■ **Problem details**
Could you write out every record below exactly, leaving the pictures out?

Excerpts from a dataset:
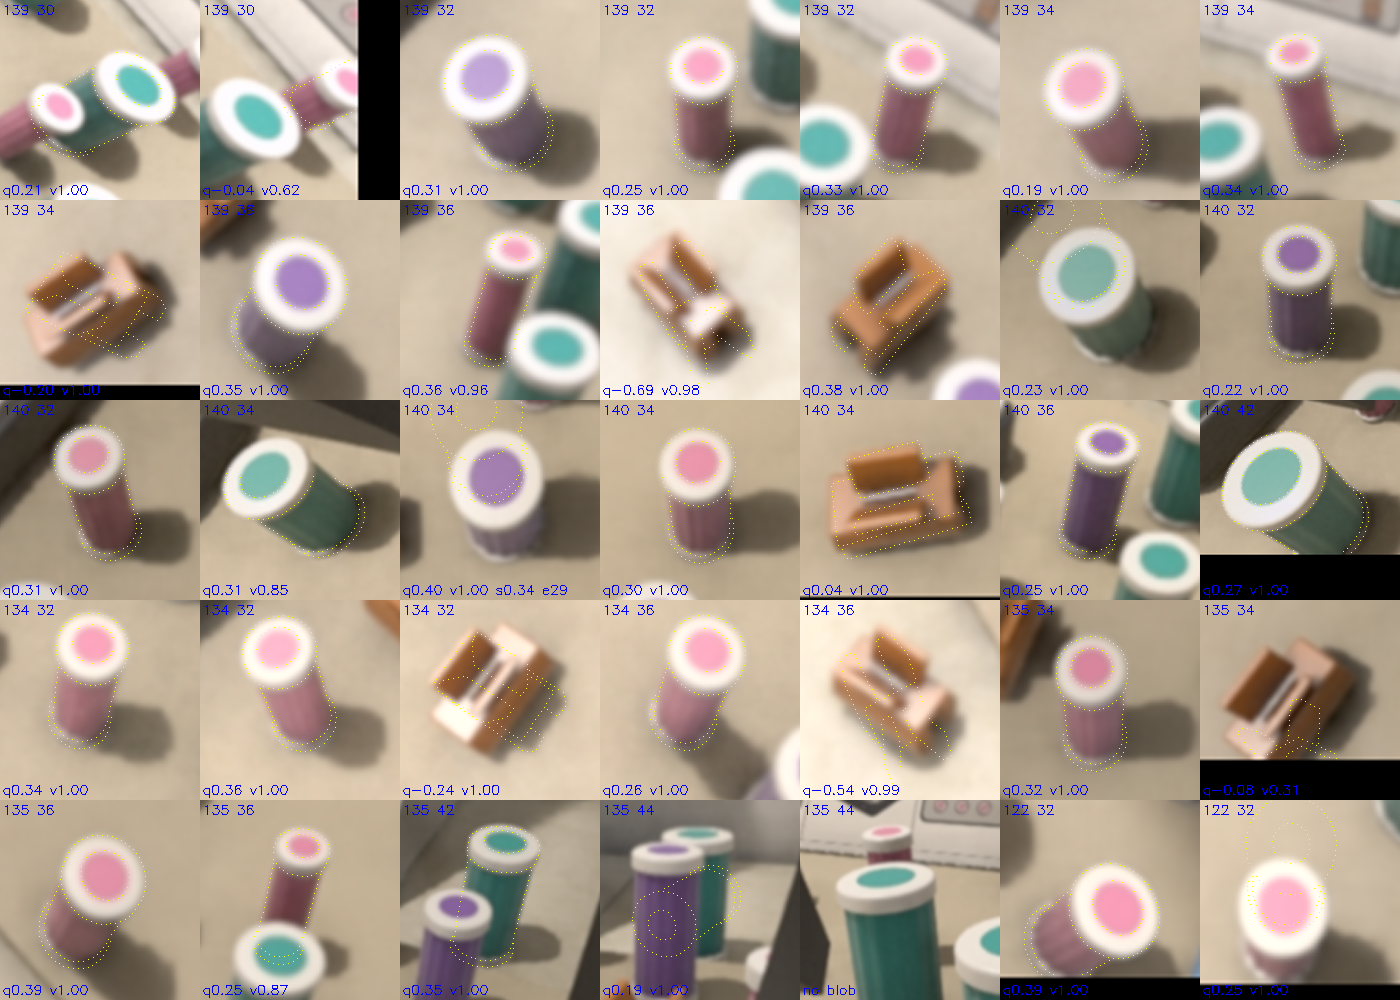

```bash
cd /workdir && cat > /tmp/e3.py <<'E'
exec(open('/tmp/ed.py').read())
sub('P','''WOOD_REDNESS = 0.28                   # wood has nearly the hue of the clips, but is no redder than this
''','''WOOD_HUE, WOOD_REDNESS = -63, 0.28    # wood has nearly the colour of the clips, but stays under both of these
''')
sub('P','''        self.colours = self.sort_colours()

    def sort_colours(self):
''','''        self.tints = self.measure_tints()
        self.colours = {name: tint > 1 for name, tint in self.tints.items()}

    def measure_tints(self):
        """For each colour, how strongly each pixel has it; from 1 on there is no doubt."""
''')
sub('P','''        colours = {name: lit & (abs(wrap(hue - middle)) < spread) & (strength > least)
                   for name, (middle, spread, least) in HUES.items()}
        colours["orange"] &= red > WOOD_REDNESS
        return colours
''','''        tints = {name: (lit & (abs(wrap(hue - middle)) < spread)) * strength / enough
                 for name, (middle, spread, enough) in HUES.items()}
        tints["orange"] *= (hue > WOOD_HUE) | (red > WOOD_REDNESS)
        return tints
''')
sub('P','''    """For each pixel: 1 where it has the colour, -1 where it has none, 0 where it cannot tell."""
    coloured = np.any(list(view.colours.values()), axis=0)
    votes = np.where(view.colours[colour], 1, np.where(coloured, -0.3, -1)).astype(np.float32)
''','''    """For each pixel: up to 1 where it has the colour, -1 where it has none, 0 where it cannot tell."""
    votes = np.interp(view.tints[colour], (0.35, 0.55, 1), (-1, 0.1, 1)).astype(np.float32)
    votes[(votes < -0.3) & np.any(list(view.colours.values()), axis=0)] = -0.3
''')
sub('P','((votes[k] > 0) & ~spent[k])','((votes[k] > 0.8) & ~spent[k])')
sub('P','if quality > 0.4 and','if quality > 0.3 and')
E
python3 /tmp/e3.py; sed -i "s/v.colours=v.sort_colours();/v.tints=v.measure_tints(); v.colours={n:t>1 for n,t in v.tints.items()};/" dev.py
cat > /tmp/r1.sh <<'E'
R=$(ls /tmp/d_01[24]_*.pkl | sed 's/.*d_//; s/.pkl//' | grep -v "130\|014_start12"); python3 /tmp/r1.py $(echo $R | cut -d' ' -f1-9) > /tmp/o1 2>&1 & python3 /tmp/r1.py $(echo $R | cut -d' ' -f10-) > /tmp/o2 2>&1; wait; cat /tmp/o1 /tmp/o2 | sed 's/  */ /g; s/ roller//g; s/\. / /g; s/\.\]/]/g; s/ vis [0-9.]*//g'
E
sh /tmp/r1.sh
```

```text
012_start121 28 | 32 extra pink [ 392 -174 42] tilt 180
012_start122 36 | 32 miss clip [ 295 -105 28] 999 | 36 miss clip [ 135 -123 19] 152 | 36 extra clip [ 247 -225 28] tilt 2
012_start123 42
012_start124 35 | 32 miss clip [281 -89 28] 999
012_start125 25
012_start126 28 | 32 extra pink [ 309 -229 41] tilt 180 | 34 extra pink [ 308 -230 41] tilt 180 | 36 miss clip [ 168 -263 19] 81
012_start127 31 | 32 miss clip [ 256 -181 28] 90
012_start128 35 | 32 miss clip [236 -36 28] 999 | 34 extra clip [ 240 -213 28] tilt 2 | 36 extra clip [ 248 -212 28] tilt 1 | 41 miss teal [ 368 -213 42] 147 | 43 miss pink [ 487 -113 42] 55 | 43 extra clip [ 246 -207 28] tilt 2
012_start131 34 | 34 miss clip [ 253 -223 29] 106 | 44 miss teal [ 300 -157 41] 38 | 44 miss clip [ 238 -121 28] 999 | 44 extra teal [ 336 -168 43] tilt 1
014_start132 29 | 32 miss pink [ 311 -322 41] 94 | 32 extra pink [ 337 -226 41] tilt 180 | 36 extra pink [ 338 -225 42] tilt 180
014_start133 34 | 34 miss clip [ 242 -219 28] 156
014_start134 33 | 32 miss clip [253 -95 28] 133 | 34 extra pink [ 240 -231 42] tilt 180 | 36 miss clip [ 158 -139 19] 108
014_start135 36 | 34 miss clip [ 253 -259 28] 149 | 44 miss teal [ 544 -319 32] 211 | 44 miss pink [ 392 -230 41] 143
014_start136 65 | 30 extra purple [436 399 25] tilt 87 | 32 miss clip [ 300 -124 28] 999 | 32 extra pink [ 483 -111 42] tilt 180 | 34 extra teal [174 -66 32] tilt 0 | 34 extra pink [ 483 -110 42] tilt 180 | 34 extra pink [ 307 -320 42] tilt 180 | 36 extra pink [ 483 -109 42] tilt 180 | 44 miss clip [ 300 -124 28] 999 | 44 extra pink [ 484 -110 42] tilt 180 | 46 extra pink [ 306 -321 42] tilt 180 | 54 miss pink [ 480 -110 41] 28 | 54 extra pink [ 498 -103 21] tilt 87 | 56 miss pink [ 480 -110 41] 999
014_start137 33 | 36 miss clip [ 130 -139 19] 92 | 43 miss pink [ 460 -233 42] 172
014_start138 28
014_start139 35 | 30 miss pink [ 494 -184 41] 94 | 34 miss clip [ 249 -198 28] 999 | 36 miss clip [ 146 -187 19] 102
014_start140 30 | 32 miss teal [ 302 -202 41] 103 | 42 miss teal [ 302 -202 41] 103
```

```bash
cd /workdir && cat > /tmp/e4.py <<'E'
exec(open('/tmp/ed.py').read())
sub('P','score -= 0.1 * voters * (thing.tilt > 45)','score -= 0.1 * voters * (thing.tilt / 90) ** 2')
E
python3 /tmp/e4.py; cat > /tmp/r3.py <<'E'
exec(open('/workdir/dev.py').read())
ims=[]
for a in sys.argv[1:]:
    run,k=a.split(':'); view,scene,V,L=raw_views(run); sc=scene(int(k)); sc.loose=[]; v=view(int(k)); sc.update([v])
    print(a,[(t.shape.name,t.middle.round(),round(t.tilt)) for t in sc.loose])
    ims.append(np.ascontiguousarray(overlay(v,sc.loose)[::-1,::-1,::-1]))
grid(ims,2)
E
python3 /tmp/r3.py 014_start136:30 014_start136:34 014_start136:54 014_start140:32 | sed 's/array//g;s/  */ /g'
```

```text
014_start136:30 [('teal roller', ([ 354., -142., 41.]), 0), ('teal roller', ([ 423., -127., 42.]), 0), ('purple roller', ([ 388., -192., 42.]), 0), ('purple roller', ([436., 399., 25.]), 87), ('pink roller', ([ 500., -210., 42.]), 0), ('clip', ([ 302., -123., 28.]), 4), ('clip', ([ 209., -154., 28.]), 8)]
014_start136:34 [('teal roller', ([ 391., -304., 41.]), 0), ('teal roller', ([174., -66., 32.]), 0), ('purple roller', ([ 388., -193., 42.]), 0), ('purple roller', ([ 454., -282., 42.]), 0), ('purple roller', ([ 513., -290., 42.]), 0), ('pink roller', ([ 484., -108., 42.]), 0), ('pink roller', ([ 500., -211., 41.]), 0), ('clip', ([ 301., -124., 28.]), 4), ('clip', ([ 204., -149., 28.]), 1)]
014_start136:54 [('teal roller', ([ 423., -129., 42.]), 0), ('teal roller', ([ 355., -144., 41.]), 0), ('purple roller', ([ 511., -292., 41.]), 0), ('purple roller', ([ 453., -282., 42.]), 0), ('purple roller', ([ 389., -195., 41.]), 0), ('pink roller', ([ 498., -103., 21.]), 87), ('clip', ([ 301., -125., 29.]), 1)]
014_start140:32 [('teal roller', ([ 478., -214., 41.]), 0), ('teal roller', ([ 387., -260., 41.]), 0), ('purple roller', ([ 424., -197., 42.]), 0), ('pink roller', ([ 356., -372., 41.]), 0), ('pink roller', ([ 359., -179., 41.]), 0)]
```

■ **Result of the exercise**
```bash
cd /workdir && cat > /tmp/e3.py <<'E'
exec(open('/tmp/ed.py').read())
sub('P','''WOOD_REDNESS = 0.28                   # wood has nearly the hue of the clips, but is no redder than this
''','''WOOD_HUE, WOOD_REDNESS = -63, 0.28    # wood has nearly the colour of the clips, but stays under both of these
''')
sub('P','''        self.colours = self.sort_colours()

    def sort_colours(self):
''','''        self.tints = self.measure_tints()
        self.colours = {name: tint > 1 for name, tint in self.tints.items()}

    def measure_tints(self):
        """For each colour, how strongly each pixel has it; from 1 on there is no doubt."""
''')
sub('P','''        colours = {name: lit & (abs(wrap(hue - middle)) < spread) & (strength > least)
                   for name, (middle, spread, least) in HUES.items()}
        colours["orange"] &= red > WOOD_REDNESS
        return colours
''','''        tints = {name: (lit & (abs(wrap(hue - middle)) < spread)) * strength / enough
                 for name, (middle, spread, enough) in HUES.items()}
        tints["orange"] *= (hue > WOOD_HUE) | (red > WOOD_REDNESS)
        return tints
''')
sub('P','''    """For each pixel: 1 where it has the colour, -1 where it has none, 0 where it cannot tell."""
    coloured = np.any(list(view.colours.values()), axis=0)
    votes = np.where(view.colours[colour], 1, np.where(coloured, -0.3, -1)).astype(np.float32)
''','''    """For each pixel: up to 1 where it has the colour, -1 where it has none, 0 where it cannot tell."""
    votes = np.interp(view.tints[colour], (0.35, 0.55, 1), (-1, 0.1, 1)).astype(np.float32)
    votes[(votes < -0.3) & np.any(list(view.colours.values()), axis=0)] = -0.3
''')
sub('P','((votes[k] > 0) & ~spent[k])','((votes[k] > 0.8) & ~spent[k])')
sub('P','if quality > 0.4 and','if quality > 0.3 and')
E
python3 /tmp/e3.py; sed -i "s/v.colours=v.sort_colours();/v.tints=v.measure_tints(); v.colours={n:t>1 for n,t in v.tints.items()};/" dev.py
cat > /tmp/r1.sh <<'E'
R=$(ls /tmp/d_01[24]_*.pkl | sed 's/.*d_//; s/.pkl//' | grep -v "130\|014_start12"); python3 /tmp/r1.py $(echo $R | cut -d' ' -f1-9) > /tmp/o1 2>&1 & python3 /tmp/r1.py $(echo $R | cut -d' ' -f10-) > /tmp/o2 2>&1; wait; cat /tmp/o1 /tmp/o2 | sed 's/  */ /g; s/ roller//g; s/\. / /g; s/\.\]/]/g; s/ vis [0-9.]*//g'
E
sh /tmp/r1.sh
```

```text
012_start121 28 | 32 extra pink [ 392 -174 42] tilt 180
012_start122 36 | 32 miss clip [ 295 -105 28] 999 | 36 miss clip [ 135 -123 19] 152 | 36 extra clip [ 247 -225 28] tilt 2
012_start123 42
012_start124 35 | 32 miss clip [281 -89 28] 999
012_start125 25
012_start126 28 | 32 extra pink [ 309 -229 41] tilt 180 | 34 extra pink [ 308 -230 41] tilt 180 | 36 miss clip [ 168 -263 19] 81
012_start127 31 | 32 miss clip [ 256 -181 28] 90
012_start128 35 | 32 miss clip [236 -36 28] 999 | 34 extra clip [ 240 -213 28] tilt 2 | 36 extra clip [ 248 -212 28] tilt 1 | 41 miss teal [ 368 -213 42] 147 | 43 miss pink [ 487 -113 42] 55 | 43 extra clip [ 246 -207 28] tilt 2
012_start131 34 | 34 miss clip [ 253 -223 29] 106 | 44 miss teal [ 300 -157 41] 38 | 44 miss clip [ 238 -121 28] 999 | 44 extra teal [ 336 -168 43] tilt 1
014_start132 29 | 32 miss pink [ 311 -322 41] 94 | 32 extra pink [ 337 -226 41] tilt 180 | 36 extra pink [ 338 -225 42] tilt 180
014_start133 34 | 34 miss clip [ 242 -219 28] 156
014_start134 33 | 32 miss clip [253 -95 28] 133 | 34 extra pink [ 240 -231 42] tilt 180 | 36 miss clip [ 158 -139 19] 108
014_start135 36 | 34 miss clip [ 253 -259 28] 149 | 44 miss teal [ 544 -319 32] 211 | 44 miss pink [ 392 -230 41] 143
014_start136 65 | 30 extra purple [436 399 25] tilt 87 | 32 miss clip [ 300 -124 28] 999 | 32 extra pink [ 483 -111 42] tilt 180 | 34 extra teal [174 -66 32] tilt 0 | 34 extra pink [ 483 -110 42] tilt 180 | 34 extra pink [ 307 -320 42] tilt 180 | 36 extra pink [ 483 -109 42] tilt 180 | 44 miss clip [ 300 -124 28] 999 | 44 extra pink [ 484 -110 42] tilt 180 | 46 extra pink [ 306 -321 42] tilt 180 | 54 miss pink [ 480 -110 41] 28 | 54 extra pink [ 498 -103 21] tilt 87 | 56 miss pink [ 480 -110 41] 999
014_start137 33 | 36 miss clip [ 130 -139 19] 92 | 43 miss pink [ 460 -233 42] 172
014_start138 28
014_start139 35 | 30 miss pink [ 494 -184 41] 94 | 34 miss clip [ 249 -198 28] 999 | 36 miss clip [ 146 -187 19] 102
014_start140 30 | 32 miss teal [ 302 -202 41] 103 | 42 miss teal [ 302 -202 41] 103
```

```bash
cd /workdir && cat > /tmp/e4.py <<'E'
exec(open('/tmp/ed.py').read())
sub('P','score -= 0.1 * voters * (thing.tilt > 45)','score -= 0.1 * voters * (thing.tilt / 90) ** 2')
E
python3 /tmp/e4.py; cat > /tmp/r3.py <<'E'
exec(open('/workdir/dev.py').read())
ims=[]
for a in sys.argv[1:]:
    run,k=a.split(':'); view,scene,V,L=raw_views(run); sc=scene(int(k)); sc.loose=[]; v=view(int(k)); sc.update([v])
    print(a,[(t.shape.name,t.middle.round(),round(t.tilt)) for t in sc.loose])
    ims.append(np.ascontiguousarray(overlay(v,sc.loose)[::-1,::-1,::-1]))
grid(ims,2)
E
python3 /tmp/r3.py 014_start136:30 014_start136:34 014_start136:54 014_start140:32 | sed 's/array//g;s/  */ /g'
```

```text
014_start136:30 [('teal roller', ([ 354., -142., 41.]), 0), ('teal roller', ([ 423., -127., 42.]), 0), ('purple roller', ([ 388., -192., 42.]), 0), ('purple roller', ([436., 399., 25.]), 87), ('pink roller', ([ 500., -210., 42.]), 0), ('clip', ([ 302., -123., 28.]), 4), ('clip', ([ 209., -154., 28.]), 8)]
014_start136:34 [('teal roller', ([ 391., -304., 41.]), 0), ('teal roller', ([174., -66., 32.]), 0), ('purple roller', ([ 388., -193., 42.]), 0), ('purple roller', ([ 454., -282., 42.]), 0), ('purple roller', ([ 513., -290., 42.]), 0), ('pink roller', ([ 484., -108., 42.]), 0), ('pink roller', ([ 500., -211., 41.]), 0), ('clip', ([ 301., -124., 28.]), 4), ('clip', ([ 204., -149., 28.]), 1)]
014_start136:54 [('teal roller', ([ 423., -129., 42.]), 0), ('teal roller', ([ 355., -144., 41.]), 0), ('purple roller', ([ 511., -292., 41.]), 0), ('purple roller', ([ 453., -282., 42.]), 0), ('purple roller', ([ 389., -195., 41.]), 0), ('pink roller', ([ 498., -103., 21.]), 87), ('clip', ([ 301., -125., 29.]), 1)]
014_start140:32 [('teal roller', ([ 478., -214., 41.]), 0), ('teal roller', ([ 387., -260., 41.]), 0), ('purple roller', ([ 424., -197., 42.]), 0), ('pink roller', ([ 356., -372., 41.]), 0), ('pink roller', ([ 359., -179., 41.]), 0)]
```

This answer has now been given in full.